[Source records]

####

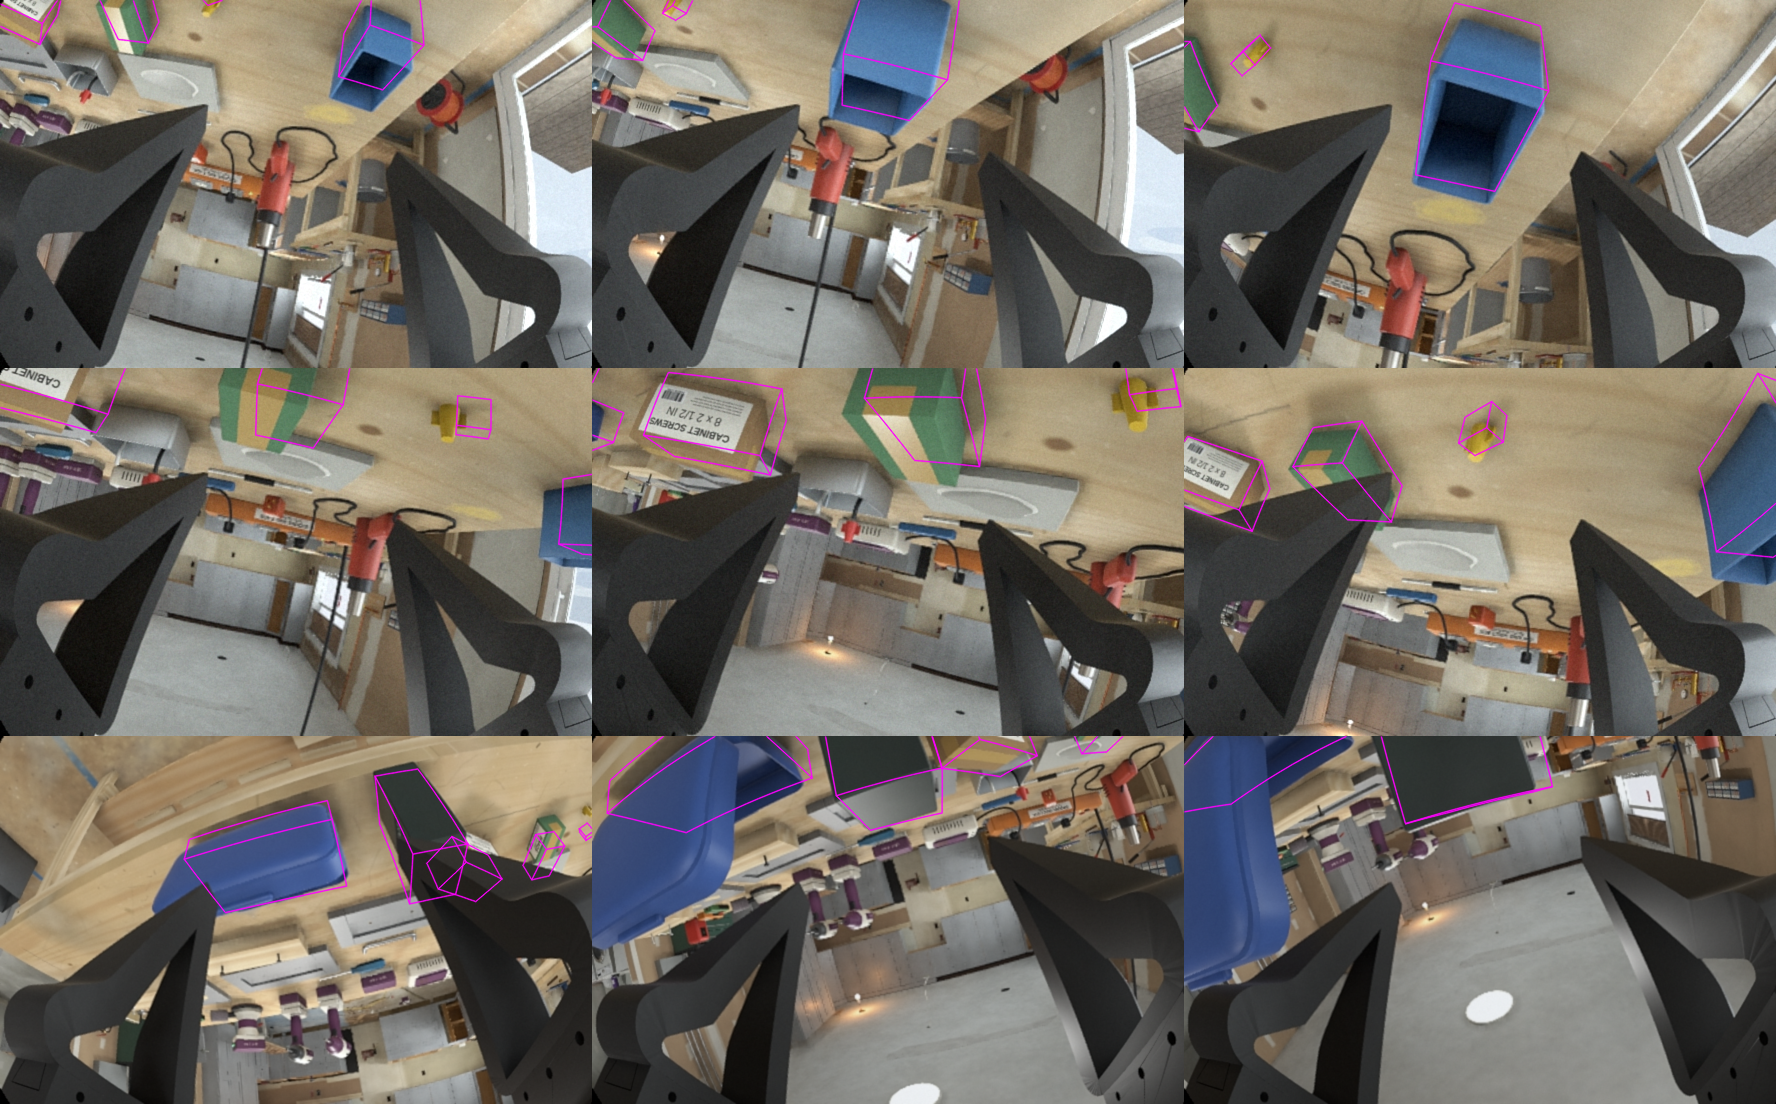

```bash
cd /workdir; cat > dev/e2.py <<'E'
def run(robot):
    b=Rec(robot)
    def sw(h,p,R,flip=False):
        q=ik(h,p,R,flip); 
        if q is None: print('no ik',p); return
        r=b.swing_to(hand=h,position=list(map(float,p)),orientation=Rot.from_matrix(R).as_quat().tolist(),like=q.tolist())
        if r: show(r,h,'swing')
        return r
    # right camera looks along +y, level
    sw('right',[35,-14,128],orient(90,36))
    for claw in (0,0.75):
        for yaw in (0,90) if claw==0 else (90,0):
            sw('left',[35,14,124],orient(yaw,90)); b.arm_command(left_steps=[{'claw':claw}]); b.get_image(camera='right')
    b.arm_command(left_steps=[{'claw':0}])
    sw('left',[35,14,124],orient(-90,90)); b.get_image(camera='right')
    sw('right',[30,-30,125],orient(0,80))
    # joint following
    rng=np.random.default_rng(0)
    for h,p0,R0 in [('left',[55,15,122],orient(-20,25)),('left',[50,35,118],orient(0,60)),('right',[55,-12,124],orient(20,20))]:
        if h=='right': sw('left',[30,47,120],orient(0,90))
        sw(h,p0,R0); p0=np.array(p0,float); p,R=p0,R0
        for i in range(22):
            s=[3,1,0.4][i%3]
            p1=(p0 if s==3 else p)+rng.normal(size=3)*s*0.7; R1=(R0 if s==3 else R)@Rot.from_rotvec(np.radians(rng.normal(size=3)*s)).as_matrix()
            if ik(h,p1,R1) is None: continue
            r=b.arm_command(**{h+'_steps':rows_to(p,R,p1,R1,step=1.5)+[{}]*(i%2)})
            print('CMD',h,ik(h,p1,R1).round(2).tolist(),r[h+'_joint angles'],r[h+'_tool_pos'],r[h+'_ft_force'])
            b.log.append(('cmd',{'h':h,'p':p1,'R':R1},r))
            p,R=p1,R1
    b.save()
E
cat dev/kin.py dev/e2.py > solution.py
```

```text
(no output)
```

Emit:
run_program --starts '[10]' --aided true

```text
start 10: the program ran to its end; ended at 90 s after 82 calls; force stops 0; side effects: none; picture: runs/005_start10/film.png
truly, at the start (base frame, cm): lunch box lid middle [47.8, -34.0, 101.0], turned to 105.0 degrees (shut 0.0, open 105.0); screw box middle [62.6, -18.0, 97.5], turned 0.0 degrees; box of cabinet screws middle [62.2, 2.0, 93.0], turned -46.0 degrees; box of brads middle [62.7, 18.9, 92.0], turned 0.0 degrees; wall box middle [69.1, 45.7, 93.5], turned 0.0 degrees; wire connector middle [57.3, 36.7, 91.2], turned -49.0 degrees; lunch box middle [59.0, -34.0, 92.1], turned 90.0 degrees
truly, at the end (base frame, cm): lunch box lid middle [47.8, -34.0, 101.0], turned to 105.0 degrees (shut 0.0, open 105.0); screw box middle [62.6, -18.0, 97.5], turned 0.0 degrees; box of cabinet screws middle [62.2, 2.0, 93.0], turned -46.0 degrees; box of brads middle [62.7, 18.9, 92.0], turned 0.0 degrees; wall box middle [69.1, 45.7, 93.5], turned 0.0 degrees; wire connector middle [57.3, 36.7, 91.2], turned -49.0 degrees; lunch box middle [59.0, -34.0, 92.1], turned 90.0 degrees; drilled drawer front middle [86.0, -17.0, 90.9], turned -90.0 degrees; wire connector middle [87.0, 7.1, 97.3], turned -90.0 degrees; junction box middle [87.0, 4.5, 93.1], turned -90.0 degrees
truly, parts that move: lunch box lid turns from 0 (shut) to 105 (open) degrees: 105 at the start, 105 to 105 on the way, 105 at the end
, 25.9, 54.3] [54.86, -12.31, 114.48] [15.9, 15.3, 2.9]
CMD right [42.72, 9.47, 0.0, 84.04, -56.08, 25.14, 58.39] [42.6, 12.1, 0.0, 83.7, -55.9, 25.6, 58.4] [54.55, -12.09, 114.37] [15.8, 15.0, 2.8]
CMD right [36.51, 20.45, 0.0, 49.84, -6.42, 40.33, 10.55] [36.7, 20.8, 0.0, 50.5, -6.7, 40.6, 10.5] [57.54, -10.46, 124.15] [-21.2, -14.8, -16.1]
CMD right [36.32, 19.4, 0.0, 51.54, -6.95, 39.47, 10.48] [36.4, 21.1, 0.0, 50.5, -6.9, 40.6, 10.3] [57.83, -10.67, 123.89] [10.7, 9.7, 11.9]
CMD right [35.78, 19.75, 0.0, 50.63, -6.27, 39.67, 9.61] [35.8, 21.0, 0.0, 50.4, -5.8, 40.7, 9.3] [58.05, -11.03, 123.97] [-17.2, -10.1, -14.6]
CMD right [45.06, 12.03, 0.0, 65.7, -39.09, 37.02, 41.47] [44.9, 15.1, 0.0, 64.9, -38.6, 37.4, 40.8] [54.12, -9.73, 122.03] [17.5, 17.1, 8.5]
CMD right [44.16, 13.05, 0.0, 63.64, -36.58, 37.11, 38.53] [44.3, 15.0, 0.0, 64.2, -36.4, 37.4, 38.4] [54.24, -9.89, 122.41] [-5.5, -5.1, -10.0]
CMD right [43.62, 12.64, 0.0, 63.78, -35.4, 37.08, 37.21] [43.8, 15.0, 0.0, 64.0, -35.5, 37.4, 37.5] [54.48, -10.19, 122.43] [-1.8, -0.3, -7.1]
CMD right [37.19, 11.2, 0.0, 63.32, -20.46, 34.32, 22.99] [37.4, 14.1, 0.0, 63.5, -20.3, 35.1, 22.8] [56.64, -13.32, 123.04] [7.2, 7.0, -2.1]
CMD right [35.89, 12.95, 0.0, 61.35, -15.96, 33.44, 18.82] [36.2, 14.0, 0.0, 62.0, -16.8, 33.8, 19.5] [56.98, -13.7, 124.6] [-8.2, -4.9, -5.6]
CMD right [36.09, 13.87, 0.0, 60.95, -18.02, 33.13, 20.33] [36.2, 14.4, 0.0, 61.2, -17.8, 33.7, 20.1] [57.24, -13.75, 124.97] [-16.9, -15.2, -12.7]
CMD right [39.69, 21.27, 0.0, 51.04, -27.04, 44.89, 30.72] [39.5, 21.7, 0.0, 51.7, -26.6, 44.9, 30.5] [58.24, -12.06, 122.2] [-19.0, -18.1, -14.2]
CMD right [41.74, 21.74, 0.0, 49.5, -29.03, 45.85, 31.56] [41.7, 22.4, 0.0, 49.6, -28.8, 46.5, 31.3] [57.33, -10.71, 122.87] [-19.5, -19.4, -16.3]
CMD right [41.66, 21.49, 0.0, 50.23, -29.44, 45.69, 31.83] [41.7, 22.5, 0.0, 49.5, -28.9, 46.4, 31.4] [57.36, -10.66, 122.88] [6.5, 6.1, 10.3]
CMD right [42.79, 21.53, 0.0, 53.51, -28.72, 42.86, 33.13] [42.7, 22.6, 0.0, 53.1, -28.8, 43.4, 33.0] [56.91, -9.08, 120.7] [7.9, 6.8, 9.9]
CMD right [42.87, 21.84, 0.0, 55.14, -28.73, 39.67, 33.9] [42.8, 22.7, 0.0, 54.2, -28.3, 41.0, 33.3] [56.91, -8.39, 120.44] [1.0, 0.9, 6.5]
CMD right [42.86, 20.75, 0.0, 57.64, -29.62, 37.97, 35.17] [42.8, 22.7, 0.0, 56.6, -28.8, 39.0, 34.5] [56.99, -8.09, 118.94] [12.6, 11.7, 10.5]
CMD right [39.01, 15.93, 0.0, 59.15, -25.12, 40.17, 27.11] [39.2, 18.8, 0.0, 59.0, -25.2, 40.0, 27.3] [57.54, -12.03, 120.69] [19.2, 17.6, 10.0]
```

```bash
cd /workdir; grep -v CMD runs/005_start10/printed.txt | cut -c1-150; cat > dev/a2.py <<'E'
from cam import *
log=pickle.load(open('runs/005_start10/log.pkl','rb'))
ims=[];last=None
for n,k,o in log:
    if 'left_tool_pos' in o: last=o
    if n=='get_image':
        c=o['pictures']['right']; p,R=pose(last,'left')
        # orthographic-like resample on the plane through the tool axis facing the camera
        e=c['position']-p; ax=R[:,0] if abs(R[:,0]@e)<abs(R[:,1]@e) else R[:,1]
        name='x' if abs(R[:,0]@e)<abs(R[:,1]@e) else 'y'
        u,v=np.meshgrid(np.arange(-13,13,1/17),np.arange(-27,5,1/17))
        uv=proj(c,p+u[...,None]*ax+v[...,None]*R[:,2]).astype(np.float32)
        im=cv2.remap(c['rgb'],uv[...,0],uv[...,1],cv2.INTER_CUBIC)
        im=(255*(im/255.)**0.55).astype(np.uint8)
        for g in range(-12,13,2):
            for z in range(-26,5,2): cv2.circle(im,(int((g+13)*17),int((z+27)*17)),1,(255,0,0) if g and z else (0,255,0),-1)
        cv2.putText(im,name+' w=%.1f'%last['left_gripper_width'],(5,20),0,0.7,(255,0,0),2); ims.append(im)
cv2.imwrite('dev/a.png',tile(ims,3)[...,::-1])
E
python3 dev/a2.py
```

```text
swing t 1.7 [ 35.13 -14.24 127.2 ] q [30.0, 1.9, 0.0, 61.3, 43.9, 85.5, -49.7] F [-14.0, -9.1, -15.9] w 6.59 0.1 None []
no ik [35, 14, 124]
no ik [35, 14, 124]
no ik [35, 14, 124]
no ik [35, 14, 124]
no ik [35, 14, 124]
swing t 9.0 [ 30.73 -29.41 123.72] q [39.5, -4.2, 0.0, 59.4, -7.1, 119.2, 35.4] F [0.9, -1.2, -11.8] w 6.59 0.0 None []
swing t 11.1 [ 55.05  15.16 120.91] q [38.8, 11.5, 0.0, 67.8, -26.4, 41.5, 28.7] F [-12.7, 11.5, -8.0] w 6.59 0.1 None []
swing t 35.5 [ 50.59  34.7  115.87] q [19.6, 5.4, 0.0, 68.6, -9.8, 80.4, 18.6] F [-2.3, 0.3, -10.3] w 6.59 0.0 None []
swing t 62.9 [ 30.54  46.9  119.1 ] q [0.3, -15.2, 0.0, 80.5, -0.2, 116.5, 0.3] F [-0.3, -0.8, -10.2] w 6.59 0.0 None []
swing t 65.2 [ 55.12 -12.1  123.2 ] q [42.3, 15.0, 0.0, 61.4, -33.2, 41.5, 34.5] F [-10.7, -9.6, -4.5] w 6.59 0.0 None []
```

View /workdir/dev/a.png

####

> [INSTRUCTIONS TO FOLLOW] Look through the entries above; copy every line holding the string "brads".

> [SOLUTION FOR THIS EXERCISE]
truly, at the start (base frame, cm): lunch box lid middle [47.8, -34.0, 101.0], turned to 105.0 degrees (shut 0.0, open 105.0); screw box middle [62.6, -18.0, 97.5], turned 0.0 degrees; box of cabinet screws middle [62.2, 2.0, 93.0], turned -46.0 degrees; box of brads middle [62.7, 18.9, 92.0], turned 0.0 degrees; wall box middle [69.1, 45.7, 93.5], turned 0.0 degrees; wire connector middle [57.3, 36.7, 91.2], turned -49.0 degrees; lunch box middle [59.0, -34.0, 92.1], turned 90.0 degrees
truly, at the end (base frame, cm): lunch box lid middle [47.8, -34.0, 101.0], turned to 105.0 degrees (shut 0.0, open 105.0); screw box middle [62.6, -18.0, 97.5], turned 0.0 degrees; box of cabinet screws middle [62.2, 2.0, 93.0], turned -46.0 degrees; box of brads middle [62.7, 18.9, 92.0], turned 0.0 degrees; wall box middle [69.1, 45.7, 93.5], turned 0.0 degrees; wire connector middle [57.3, 36.7, 91.2], turned -49.0 degrees; lunch box middle [59.0, -34.0, 92.1], turned 90.0 degrees; drilled drawer front middle [86.0, -17.0, 90.9], turned -90.0 degrees; wire connector middle [87.0, 7.1, 97.3], turned -90.0 degrees; junction box middle [87.0, 4.5, 93.1], turned -90.0 degrees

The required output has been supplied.